The Magi didn’t simply set goals. They moved. They acted. But they did not wander blindly. They didn’t stumble around in the dark the way we often do. They followed the light. They sought it, trusted it, and let it draw them forward—step by step—until it led them to Christ.
And then, after they found Him, they went home by another way.
That detail matters. Encounter changes direction. Worship rearranges the path.
This year, I want my faith to look more like that.

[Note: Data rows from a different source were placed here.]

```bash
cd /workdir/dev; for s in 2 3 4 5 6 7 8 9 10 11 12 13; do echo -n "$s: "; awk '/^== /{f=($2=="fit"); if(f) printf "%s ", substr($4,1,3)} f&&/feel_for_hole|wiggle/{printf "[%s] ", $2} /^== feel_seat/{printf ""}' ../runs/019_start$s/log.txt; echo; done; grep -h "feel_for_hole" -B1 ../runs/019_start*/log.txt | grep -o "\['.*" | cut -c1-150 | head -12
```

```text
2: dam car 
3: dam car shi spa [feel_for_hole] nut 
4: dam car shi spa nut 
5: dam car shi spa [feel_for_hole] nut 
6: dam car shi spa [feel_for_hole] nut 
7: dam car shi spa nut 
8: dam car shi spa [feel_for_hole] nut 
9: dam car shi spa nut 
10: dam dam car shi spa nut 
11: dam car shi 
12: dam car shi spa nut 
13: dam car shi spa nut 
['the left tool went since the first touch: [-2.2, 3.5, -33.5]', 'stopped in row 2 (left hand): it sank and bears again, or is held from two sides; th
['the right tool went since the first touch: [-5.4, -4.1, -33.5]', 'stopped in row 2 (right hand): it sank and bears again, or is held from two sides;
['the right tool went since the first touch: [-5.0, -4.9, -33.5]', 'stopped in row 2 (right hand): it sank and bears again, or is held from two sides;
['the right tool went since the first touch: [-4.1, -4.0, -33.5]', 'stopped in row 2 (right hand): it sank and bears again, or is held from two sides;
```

Last year my father died. A best friend died shortly after. Three of my four children are now adults, mostly out of the house, finding their way in the world. I turn fifty this year. So much is shifting—so much is asking me to find a “new way.” I can feel the questions rising: Who is God calling me to be now? What must I release? What must I repair? What must I sacrifice? What must I begin again with courage?
Epiphany reminds me that the Christian life is not meant to be lived in circles, returning again and again to the same patterns because the world is loud and my will is weak. It is meant to be lived in response to a Light—Christ Himself—who reveals, who calls, who leads.
So I am trying to take action. Not in the spirit of perfection, but in the spirit of pilgrimage. To keep moving. To keep Christ at the center. To bring Him what I have—my gifts, my grief, my hopes, my ordinary days—and to ask Him to make something holy of it.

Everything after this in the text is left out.